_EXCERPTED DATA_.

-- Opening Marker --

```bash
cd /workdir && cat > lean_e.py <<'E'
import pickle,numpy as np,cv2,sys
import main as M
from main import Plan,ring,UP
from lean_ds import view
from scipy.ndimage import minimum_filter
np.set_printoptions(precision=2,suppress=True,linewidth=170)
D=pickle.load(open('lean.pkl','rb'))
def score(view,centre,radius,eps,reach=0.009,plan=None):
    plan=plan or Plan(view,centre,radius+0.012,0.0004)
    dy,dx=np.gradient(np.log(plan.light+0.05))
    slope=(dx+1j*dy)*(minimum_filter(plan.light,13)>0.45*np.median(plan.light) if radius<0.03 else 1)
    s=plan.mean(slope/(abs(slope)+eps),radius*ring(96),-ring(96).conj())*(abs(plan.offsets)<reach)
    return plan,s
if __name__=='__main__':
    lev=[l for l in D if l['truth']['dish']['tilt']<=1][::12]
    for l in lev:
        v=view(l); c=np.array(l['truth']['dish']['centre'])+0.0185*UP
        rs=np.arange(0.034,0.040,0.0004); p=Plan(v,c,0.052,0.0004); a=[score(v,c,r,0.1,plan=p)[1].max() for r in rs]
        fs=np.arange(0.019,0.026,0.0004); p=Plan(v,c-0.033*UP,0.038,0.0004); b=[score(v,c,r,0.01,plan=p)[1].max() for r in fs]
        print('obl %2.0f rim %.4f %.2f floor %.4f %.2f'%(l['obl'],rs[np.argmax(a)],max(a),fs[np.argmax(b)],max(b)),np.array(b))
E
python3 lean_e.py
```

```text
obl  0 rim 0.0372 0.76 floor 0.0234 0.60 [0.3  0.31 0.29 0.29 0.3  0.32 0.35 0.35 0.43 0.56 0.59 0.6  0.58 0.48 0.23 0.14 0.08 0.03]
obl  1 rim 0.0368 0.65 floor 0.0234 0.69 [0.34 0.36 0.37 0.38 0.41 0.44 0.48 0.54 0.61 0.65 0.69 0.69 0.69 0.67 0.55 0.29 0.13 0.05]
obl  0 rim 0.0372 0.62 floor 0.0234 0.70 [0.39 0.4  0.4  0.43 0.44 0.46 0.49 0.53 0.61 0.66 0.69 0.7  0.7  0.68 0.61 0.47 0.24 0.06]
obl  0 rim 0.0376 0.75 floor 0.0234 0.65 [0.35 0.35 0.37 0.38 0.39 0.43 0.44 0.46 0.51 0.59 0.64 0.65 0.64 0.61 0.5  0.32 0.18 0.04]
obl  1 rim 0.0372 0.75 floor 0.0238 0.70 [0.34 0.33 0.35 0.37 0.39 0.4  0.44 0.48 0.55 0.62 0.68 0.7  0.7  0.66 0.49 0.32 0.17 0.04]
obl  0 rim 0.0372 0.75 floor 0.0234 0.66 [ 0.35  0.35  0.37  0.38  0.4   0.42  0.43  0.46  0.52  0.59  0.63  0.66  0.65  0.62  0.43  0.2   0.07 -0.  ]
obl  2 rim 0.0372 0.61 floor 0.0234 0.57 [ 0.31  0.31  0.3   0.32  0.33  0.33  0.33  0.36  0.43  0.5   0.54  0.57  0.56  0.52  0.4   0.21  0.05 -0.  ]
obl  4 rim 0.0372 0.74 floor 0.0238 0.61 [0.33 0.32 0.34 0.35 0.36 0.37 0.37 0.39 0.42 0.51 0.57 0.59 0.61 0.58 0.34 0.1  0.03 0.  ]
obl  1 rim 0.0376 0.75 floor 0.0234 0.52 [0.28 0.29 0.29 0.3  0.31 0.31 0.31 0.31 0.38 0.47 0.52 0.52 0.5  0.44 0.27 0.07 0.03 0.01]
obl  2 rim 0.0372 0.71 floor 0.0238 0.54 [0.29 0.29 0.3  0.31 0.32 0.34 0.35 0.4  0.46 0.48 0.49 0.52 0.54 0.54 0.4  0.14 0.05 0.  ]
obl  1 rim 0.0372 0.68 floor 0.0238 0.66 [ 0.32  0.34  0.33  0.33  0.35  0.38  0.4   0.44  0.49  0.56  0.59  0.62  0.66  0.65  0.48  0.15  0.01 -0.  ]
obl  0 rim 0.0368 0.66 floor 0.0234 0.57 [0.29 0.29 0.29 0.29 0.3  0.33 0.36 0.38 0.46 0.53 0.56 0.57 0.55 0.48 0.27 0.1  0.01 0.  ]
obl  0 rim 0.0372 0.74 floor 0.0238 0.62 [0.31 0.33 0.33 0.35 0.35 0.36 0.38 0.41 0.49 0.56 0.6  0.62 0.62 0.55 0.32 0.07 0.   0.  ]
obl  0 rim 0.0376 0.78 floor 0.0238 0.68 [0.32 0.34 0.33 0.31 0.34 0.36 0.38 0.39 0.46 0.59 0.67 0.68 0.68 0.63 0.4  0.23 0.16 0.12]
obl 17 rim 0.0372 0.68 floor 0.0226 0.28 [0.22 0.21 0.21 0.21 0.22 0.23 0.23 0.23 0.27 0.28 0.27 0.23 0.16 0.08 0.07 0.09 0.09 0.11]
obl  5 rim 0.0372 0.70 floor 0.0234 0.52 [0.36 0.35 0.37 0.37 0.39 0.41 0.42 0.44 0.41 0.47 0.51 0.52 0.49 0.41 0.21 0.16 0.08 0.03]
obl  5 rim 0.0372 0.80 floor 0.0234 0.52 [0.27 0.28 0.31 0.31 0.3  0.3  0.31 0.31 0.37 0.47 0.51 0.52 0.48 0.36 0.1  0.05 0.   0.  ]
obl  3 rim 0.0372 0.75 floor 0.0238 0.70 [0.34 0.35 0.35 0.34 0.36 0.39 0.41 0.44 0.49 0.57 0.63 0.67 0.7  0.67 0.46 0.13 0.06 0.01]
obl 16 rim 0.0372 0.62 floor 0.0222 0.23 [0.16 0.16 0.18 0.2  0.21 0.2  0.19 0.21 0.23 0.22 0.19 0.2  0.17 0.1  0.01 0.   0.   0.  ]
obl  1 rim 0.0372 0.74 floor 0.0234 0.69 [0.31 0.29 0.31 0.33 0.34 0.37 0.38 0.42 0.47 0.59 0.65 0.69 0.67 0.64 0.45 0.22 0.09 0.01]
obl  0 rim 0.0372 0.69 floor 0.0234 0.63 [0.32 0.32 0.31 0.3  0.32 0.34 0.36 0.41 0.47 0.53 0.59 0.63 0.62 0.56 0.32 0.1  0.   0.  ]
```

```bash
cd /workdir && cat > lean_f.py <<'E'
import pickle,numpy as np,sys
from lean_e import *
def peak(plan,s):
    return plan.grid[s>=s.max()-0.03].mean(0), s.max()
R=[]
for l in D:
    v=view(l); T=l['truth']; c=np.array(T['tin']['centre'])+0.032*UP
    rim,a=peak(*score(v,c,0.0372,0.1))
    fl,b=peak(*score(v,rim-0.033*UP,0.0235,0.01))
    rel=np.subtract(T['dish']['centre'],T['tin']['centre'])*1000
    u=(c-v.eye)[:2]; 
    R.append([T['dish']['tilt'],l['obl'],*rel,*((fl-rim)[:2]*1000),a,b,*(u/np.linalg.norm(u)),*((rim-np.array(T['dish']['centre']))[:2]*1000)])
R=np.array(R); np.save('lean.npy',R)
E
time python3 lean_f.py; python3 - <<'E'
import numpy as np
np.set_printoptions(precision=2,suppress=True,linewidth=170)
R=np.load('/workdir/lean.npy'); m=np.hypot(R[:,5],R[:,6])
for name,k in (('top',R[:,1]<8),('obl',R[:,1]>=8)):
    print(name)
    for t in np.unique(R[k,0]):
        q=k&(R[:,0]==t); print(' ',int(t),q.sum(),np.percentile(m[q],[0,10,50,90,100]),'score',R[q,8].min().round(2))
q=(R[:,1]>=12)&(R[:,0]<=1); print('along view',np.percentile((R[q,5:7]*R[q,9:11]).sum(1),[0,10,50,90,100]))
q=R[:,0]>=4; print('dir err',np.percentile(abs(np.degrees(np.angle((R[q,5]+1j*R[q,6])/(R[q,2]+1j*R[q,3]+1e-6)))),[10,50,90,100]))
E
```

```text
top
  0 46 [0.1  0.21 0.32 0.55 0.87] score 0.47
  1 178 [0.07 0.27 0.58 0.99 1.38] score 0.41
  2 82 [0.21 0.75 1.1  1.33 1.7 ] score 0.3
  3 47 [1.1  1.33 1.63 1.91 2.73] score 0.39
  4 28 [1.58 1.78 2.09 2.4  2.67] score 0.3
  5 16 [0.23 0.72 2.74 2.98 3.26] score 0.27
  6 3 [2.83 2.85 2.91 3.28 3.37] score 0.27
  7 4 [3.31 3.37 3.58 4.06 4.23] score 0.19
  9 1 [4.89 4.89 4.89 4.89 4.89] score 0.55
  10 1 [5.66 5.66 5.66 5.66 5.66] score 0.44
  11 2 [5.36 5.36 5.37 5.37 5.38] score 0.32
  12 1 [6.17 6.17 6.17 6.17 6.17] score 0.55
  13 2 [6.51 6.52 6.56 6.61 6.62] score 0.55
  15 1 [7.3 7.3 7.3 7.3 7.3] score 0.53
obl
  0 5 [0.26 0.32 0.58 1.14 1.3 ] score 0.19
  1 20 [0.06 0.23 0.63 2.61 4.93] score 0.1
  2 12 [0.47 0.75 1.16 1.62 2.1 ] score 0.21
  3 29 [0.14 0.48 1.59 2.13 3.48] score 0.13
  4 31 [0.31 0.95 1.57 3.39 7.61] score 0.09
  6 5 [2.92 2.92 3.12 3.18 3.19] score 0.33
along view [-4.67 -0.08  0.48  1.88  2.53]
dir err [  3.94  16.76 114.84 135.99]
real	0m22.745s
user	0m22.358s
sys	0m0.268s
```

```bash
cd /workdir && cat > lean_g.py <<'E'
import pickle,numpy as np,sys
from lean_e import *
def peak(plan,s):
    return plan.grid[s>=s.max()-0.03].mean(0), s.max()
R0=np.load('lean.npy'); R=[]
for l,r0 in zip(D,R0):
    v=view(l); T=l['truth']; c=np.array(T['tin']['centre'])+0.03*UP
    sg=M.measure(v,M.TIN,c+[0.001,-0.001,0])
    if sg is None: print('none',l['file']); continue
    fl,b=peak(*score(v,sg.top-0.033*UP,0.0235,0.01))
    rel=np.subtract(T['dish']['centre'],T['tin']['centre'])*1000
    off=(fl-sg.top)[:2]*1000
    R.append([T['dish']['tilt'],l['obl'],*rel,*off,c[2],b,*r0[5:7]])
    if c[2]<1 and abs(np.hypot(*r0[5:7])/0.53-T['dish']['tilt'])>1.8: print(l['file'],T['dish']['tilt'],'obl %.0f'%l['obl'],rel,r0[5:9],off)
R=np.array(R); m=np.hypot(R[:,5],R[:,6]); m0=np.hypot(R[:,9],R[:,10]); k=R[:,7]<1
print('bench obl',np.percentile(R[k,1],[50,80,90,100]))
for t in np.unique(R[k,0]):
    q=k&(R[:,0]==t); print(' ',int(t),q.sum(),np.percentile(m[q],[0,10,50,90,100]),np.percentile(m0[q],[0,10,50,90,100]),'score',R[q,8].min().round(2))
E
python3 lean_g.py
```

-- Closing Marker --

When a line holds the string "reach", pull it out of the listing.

def score(view,centre,radius,eps,reach=0.009,plan=None):
    s=plan.mean(slope/(abs(slope)+eps),radius*ring(96),-ring(96).conj())*(abs(plan.offsets)<reach)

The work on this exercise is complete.